Is this correct or not? Depends on whose well-being you care about (unless you unquestioningly believe university economics textbooks about right and wrong).
The textbooks tell us that transactions in a free trade system create a positive-sum game: all parties win. But in industries where there are significant economies of scale, where experiential learning and spillover effects play a large role, the outcome often contains a zero-sum element.
Few governments put the well-being of the rest of the world above the well-being of their own citizens: a gain for one may well be a loss for another, and in most cases it is.
Industries (often critically important ones) experience ups and downs on both sides of trade relations not so much because of the dynamics of the classical free market as because of the decision and determination of the state performing the industry targeting and the willingness of the management of the targeted industries to facilitate this.
This is a significant difference from the automatic balances of the classical doctrine of free trade and mutual benefits from it, where governments do not appear at all in the equations, which have only become more complicated in recent years.

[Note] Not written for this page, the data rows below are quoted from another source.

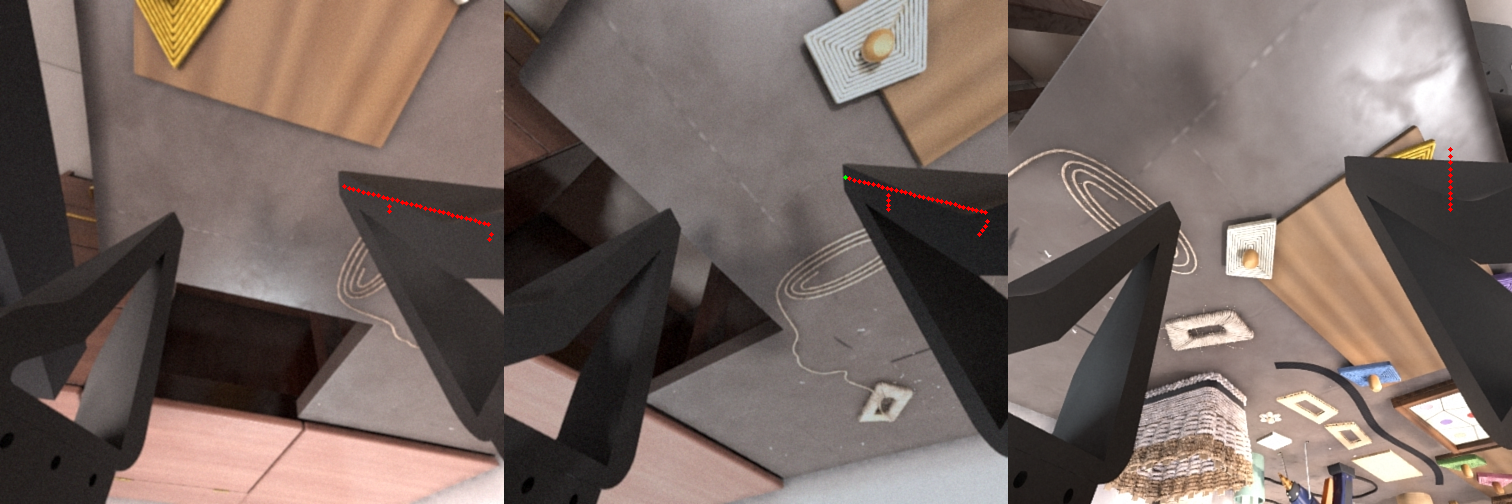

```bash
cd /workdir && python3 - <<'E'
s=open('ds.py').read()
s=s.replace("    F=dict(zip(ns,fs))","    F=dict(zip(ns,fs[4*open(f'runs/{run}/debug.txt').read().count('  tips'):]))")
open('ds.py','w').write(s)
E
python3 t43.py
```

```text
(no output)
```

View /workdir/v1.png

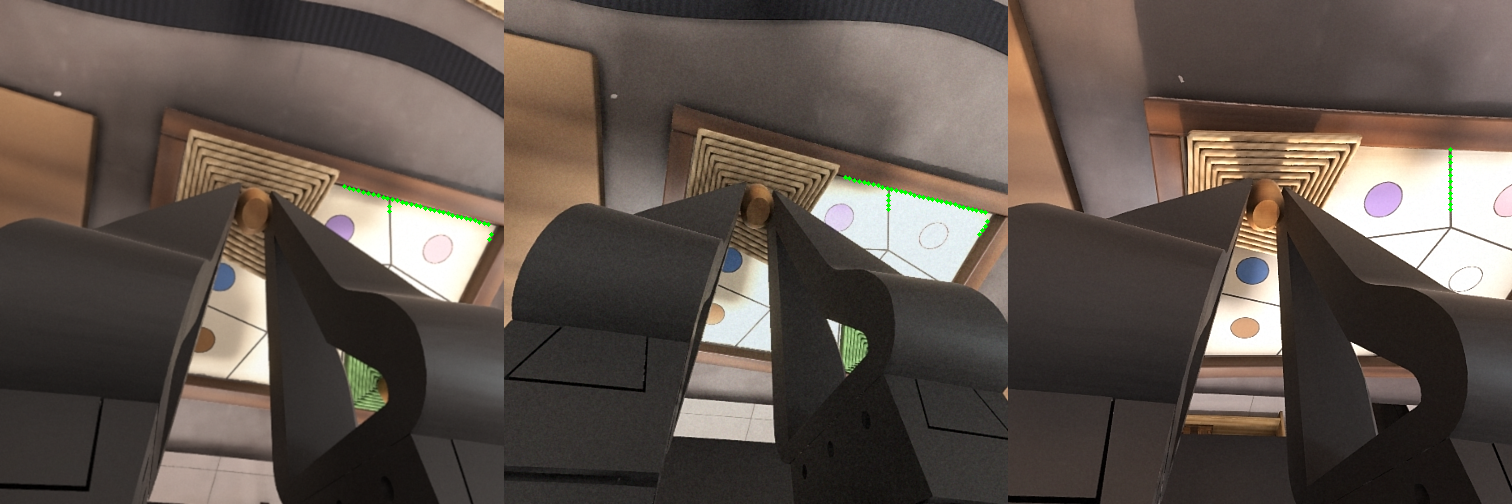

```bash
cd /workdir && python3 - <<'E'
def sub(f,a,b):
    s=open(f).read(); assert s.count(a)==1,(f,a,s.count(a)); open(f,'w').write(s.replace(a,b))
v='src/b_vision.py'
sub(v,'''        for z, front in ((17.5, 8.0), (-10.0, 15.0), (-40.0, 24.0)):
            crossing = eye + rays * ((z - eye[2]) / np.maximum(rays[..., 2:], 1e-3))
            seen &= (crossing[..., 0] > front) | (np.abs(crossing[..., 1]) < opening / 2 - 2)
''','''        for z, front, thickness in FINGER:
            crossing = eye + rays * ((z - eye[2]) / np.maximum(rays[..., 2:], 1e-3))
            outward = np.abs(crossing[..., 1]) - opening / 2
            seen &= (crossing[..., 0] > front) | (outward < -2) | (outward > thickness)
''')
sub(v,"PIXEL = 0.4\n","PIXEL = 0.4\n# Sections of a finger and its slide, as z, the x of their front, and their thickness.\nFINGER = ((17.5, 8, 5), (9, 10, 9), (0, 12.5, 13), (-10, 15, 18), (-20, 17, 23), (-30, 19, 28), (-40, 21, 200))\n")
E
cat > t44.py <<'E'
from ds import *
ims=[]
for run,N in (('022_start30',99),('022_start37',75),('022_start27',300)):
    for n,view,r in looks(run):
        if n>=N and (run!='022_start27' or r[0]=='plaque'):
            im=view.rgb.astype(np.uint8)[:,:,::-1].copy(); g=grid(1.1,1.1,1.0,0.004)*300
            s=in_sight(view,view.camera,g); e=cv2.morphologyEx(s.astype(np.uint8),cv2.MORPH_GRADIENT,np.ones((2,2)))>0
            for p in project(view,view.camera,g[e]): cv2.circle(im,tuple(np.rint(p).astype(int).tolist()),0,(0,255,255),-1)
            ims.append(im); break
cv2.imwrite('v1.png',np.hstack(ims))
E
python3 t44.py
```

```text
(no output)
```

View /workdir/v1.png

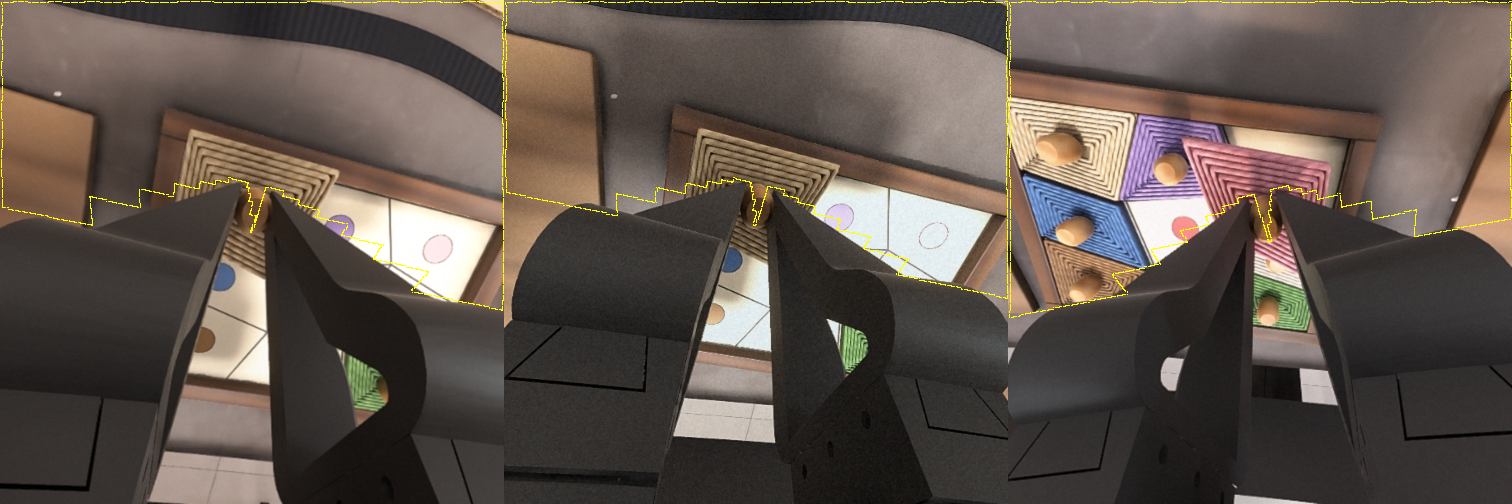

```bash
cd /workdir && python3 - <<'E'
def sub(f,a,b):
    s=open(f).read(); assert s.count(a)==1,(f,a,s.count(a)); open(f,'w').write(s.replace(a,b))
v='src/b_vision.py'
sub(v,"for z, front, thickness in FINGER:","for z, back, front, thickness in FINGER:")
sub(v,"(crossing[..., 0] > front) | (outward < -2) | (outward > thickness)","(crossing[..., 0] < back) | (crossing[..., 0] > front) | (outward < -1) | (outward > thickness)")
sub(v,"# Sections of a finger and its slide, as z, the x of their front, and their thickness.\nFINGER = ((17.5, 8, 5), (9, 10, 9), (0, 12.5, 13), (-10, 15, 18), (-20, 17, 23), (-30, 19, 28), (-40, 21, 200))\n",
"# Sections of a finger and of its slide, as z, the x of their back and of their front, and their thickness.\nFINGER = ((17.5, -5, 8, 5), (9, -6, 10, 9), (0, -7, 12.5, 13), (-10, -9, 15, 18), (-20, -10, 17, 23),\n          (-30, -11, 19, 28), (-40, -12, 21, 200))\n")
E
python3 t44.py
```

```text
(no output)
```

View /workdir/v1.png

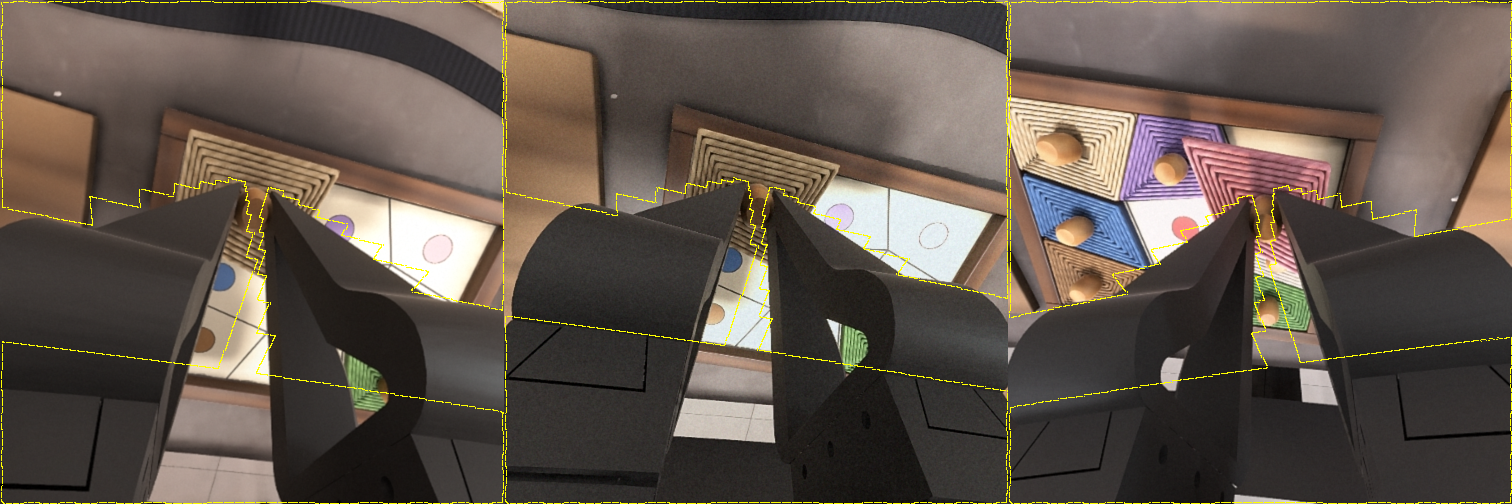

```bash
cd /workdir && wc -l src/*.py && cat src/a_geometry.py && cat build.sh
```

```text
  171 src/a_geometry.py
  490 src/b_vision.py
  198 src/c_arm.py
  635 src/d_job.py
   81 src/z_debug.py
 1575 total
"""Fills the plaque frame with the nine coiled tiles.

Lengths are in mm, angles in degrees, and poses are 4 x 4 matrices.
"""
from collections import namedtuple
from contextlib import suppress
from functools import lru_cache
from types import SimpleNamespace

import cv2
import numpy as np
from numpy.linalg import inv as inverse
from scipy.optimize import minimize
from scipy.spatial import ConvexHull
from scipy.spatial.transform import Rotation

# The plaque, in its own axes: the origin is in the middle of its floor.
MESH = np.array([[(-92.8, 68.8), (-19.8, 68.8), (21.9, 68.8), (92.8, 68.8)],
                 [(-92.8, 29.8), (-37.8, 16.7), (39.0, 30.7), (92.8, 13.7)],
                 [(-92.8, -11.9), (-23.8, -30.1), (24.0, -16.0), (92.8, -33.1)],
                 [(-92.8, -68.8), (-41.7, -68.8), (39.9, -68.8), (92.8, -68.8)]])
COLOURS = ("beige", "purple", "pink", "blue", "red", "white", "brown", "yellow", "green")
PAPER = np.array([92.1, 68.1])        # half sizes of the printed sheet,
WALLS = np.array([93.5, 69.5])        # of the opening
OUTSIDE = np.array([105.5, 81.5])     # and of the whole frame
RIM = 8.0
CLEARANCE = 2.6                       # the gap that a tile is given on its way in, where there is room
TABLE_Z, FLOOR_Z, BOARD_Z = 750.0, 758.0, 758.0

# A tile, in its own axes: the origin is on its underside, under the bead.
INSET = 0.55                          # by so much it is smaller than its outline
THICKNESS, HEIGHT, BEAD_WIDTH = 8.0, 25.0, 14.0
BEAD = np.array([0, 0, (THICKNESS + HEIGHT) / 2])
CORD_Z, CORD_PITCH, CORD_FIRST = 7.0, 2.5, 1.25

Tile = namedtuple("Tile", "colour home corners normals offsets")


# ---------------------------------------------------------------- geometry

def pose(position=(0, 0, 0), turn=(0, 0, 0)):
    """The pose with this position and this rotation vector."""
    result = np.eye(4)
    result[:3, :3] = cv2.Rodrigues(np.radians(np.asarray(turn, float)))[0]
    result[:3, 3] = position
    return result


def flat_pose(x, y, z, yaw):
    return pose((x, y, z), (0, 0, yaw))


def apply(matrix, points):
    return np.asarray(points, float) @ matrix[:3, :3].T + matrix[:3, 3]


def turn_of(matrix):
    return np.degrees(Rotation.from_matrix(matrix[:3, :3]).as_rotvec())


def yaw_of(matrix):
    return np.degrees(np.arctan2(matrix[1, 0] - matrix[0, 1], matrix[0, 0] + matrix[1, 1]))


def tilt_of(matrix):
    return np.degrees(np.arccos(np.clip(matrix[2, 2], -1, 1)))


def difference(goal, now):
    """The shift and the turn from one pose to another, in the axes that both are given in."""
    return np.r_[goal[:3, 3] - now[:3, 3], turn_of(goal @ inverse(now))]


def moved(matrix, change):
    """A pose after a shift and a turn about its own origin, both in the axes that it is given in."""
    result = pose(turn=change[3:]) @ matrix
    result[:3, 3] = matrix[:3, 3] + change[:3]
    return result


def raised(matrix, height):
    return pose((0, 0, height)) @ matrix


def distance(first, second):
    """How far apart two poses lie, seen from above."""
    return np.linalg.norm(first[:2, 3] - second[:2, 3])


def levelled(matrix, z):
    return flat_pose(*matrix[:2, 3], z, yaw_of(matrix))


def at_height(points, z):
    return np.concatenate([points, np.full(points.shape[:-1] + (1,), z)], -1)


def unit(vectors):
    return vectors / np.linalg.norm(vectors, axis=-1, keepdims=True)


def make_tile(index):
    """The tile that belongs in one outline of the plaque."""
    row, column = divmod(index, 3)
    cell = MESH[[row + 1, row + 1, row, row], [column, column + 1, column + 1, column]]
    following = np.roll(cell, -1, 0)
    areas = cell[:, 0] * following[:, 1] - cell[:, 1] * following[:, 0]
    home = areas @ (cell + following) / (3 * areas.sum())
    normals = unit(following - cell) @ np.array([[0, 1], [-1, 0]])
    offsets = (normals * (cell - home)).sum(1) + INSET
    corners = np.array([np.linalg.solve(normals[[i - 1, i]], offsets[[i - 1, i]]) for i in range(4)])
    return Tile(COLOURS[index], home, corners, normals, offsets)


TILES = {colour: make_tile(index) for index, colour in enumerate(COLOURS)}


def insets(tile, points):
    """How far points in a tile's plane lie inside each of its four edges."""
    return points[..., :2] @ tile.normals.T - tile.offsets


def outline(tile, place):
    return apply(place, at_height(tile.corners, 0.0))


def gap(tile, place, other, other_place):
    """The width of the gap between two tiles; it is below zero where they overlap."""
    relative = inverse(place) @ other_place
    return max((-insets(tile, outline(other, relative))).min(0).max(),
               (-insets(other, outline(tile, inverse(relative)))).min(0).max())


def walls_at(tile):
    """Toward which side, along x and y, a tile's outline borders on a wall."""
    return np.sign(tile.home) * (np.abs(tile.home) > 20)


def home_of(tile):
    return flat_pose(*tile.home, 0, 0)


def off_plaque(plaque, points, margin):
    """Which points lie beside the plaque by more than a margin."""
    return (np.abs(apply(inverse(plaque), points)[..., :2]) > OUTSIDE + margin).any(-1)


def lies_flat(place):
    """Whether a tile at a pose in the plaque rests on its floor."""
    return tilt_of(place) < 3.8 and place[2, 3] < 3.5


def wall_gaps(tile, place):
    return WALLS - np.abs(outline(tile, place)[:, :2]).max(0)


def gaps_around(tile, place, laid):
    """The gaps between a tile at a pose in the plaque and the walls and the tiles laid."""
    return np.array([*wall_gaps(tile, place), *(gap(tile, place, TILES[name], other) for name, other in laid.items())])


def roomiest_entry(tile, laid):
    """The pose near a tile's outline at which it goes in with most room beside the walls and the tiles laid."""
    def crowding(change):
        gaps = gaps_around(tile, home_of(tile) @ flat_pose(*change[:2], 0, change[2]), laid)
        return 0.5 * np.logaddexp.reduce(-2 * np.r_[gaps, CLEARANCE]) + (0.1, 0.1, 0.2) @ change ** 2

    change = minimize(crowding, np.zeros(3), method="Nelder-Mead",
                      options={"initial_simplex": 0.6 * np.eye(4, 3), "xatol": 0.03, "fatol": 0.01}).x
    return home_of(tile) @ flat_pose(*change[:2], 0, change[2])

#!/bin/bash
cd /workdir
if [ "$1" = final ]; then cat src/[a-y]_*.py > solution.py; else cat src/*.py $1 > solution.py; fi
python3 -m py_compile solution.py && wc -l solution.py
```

From the point of view of the structure of production and employment, one party gains at the expense of the other, unless that other party (in our case the United States) is able to direct its own resources and people into the industry of the future with even higher added value. Then the game can go on and everyone will prosper.
The party targeted by such a policy has three options:
- Reorient one’s own economy to industries with even higher added value.
- To ignore what is happening and simply accept the fact that its economy is being rebuilt by Asian states.
- To refuse to play this game means either to “disarm” the competitor, forcing him to stop the strategy and measures of targeted export, or simply to block his efforts.
The United States chose option #1 (deliberately moving to higher value-added industries of the future), but at the same time pretended to the world and itself that it chose #2 – to do absolutely nothing and let the free market influence the course of events.
By implementing these bold, if somewhat covert, policies, they allowed their economies to expand into new, higher-value-added activities. But the choice of these same species was very unsuccessful.
This molding of the “new” America was supposed to contribute to the transition of the country to the industries of the future. Poorer peoples in other countries had to sew the seams, pour the plastic into the molds, join the parts and stamp the metal, and we – to focus on activities with a higher added value.
This is exactly what happened under Eisenhower and his successors: the government tolerated a slow shift away from the production of clothes, toys, suitcases, shoes, and luxury goods, and actively supported the transition to advanced technologies such as commercial aviation, semiconductors, and computers.
It was a major investment that for two generations continued to generate entirely new, high-value industries, from the sky (satellites and their communications and military capabilities) to the sea and underground (the use of sound waves and the latest computers to detect oil deposits).
But that was then.
This time, a major reorientation was carried out in the direction of real estate transactions, servicing of health insurance policies and especially finances. It could even be argued that these industries produced nothing (or incredibly little) of value and served mainly to redistribute income upwards.